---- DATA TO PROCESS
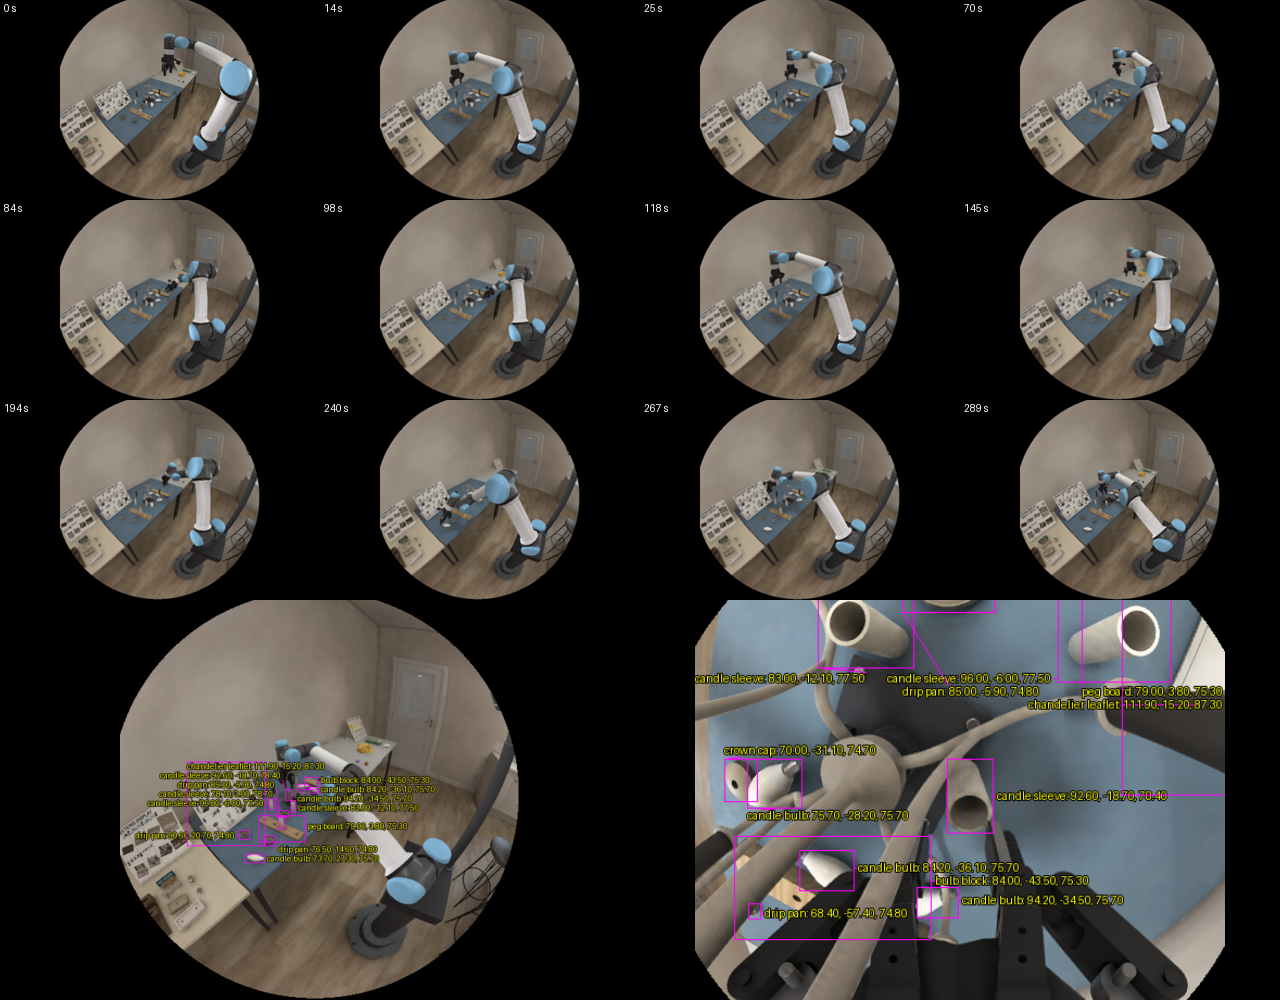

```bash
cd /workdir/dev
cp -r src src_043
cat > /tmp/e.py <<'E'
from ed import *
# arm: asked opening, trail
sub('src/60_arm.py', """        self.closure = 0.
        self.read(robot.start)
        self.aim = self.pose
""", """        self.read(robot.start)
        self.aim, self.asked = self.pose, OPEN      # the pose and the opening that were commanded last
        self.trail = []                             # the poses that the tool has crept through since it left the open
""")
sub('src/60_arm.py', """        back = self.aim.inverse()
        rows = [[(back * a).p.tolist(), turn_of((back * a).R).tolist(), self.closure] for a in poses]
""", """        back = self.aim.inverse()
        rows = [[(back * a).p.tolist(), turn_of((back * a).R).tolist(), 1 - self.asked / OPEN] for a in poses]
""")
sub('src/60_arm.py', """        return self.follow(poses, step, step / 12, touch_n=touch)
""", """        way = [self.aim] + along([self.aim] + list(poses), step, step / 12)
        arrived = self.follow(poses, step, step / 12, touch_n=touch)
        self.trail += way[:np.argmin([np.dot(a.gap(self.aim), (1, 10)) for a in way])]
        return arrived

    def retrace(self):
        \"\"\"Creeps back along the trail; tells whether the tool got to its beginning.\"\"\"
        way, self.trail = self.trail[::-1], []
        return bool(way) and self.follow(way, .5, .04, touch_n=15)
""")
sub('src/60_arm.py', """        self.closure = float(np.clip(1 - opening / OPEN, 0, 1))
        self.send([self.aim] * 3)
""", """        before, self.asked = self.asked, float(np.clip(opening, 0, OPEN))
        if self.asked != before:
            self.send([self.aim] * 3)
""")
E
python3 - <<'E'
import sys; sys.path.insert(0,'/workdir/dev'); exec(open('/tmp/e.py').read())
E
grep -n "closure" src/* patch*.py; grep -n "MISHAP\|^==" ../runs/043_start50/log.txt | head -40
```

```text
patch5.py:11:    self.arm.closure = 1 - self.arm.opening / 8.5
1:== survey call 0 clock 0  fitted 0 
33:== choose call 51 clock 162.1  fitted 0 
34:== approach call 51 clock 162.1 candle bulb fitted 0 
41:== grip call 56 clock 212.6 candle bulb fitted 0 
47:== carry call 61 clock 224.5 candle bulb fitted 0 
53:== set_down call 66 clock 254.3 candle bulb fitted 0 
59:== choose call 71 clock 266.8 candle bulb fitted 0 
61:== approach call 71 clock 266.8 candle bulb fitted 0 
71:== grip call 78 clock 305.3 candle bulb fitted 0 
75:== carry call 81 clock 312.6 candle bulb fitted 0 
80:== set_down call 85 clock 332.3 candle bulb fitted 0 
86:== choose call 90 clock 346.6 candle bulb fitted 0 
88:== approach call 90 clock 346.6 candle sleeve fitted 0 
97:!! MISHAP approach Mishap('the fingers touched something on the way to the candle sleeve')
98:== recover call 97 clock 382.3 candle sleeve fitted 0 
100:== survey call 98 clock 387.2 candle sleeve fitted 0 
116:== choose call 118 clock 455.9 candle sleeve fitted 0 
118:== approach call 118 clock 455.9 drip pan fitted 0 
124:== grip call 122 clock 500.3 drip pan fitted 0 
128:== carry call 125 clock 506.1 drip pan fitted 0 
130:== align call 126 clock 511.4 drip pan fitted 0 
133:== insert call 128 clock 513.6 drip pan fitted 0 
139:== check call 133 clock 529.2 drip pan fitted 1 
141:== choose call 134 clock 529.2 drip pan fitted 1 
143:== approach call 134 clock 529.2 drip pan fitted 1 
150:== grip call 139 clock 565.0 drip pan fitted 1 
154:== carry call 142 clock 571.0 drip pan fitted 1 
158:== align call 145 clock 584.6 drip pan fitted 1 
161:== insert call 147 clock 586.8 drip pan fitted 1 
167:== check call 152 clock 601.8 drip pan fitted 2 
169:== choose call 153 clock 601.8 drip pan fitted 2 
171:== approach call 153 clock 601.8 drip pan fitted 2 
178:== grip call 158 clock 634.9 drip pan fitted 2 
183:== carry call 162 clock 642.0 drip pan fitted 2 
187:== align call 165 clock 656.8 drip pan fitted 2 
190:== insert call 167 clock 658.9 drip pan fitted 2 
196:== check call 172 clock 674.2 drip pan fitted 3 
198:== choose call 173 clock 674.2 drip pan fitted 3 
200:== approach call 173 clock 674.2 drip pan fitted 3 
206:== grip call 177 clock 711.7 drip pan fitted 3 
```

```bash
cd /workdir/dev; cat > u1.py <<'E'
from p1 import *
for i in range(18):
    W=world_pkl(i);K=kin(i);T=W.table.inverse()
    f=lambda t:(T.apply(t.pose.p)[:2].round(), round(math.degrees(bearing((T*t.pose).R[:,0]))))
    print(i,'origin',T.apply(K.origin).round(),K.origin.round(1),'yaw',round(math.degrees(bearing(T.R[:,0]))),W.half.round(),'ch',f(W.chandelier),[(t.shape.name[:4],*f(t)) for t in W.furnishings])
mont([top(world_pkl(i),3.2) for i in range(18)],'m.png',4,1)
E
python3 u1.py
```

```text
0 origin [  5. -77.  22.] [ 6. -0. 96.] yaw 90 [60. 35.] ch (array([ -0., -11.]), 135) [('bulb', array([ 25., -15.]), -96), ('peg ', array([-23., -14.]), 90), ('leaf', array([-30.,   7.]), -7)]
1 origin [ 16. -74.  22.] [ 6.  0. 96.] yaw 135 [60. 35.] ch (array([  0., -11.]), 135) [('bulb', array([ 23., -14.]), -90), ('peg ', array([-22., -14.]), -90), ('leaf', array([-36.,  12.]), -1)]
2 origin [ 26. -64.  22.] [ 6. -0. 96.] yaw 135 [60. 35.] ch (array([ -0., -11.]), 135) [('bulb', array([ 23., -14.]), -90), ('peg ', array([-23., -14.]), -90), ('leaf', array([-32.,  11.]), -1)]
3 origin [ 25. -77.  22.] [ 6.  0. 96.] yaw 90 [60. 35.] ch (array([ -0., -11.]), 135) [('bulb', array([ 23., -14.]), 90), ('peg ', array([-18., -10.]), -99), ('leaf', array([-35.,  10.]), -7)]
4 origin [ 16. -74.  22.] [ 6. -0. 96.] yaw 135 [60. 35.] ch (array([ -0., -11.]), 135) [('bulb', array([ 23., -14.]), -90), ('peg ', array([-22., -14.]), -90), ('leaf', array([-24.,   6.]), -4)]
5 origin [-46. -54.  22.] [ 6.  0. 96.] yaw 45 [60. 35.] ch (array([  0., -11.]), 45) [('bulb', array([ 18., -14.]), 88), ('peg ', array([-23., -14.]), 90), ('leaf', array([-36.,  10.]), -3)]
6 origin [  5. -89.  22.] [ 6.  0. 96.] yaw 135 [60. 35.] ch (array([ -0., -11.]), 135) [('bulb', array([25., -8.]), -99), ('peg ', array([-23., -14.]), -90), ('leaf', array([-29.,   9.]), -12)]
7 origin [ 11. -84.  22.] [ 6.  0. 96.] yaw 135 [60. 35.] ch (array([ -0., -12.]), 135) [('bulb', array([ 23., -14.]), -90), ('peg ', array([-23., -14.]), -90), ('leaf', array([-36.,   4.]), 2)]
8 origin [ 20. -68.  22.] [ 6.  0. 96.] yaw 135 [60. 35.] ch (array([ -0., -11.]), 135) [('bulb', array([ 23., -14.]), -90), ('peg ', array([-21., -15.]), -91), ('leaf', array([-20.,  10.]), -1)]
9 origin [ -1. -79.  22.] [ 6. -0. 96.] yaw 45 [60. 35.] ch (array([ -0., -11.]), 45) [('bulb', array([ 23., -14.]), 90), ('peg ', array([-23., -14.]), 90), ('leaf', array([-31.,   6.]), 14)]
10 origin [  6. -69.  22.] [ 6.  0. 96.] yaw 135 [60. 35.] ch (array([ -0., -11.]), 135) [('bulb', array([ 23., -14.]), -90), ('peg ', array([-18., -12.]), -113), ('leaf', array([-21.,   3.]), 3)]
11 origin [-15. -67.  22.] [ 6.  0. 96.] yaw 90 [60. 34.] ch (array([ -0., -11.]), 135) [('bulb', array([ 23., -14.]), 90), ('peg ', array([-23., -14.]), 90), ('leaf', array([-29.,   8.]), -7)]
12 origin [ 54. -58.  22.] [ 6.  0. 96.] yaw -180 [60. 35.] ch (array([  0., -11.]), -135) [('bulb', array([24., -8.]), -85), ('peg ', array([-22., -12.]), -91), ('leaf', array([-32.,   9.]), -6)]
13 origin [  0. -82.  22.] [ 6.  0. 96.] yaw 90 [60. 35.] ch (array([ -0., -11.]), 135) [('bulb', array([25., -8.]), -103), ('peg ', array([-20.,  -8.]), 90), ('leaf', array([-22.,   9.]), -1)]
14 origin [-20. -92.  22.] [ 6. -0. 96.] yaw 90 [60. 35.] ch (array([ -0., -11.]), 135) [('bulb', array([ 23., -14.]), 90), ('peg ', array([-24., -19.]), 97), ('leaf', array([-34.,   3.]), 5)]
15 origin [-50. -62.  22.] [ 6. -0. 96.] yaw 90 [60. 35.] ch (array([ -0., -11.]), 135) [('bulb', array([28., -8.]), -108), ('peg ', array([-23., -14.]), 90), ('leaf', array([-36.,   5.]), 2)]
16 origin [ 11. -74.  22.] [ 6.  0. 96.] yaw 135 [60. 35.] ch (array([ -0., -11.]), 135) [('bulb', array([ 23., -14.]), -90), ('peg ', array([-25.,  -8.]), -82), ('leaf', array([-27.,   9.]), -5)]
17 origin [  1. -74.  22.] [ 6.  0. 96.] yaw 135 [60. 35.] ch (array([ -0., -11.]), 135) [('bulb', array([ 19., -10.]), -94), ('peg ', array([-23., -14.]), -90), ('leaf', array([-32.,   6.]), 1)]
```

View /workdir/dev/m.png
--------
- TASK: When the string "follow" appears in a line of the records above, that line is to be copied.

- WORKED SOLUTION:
sub('src/60_arm.py', """        return self.follow(poses, step, step / 12, touch_n=touch)
        arrived = self.follow(poses, step, step / 12, touch_n=touch)
        return bool(way) and self.follow(way, .5, .04, touch_n=15)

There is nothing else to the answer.